"It's all a mistake!" he called. "Come out o' the wet and stop your foolishness. If ye try to do any more fightin', I'll set Delhi onto you ag'in."

The Dutchman labored ashore with his stick and his bundle, and the Chinaman followed with his buckets.

"What do you s'pose Motor Matt would think of this, Ping?" went on the mahout. "If he——"

But what the mahout was intending to say was lost in a roar of amazement and delight from the Dutchman.

"Vat's dot? Modor Matt? Vere he iss, anyvay? Say, I vas his bard, und I peen looking for him efery blace, longer as I can dell. Shpeak, vonce! Vere iss Modor Matt?"

"China boy Motol Matt's pard," spoke up the dripping Ping. "My workee fo' Motol Matt; Dutchy boy no workee."

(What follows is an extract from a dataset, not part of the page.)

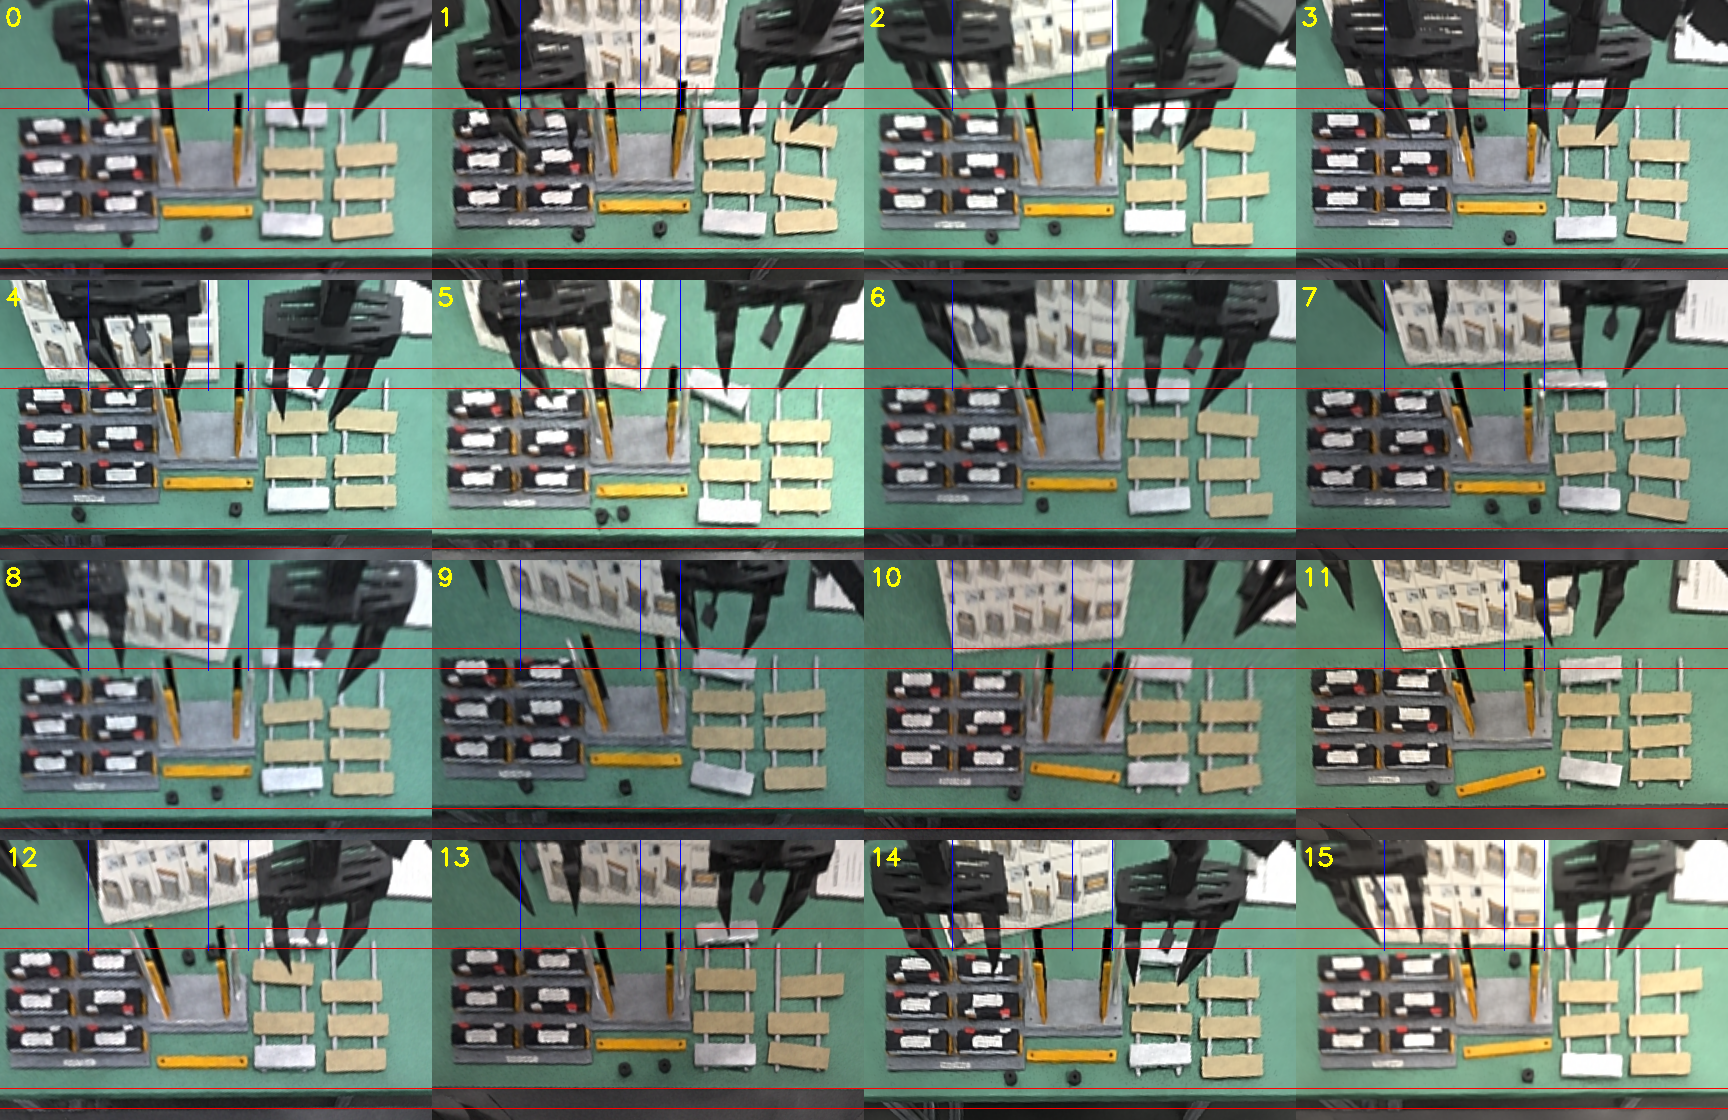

"Py shiminy, I dell you some more dot I peen Carl Pretzel," shouted the Dutchman, "und dot I vas looking for der show, und ditn't know I vould findt Modor Matt at der same dime. Vere iss he, misder?" and Carl appealed anxiously to the mahout.

"He's travelin' with the show, youngster," answered the mahout, "an' doin' a flyin'-machine stunt twice a day. If ye want to find him, hike for the show grounds."

Without paying any further attention to Ping or the elephants, Carl gathered in his cap—which lay at the water's edge, and was the only thing belonging to him that was not dripping wet—and laid a rapid course for the top of the bank.

Ping, filling the pails, started after Carl, worrying not a little over this new pard of Motor Matt's who had appeared so unexpectedly on the scene.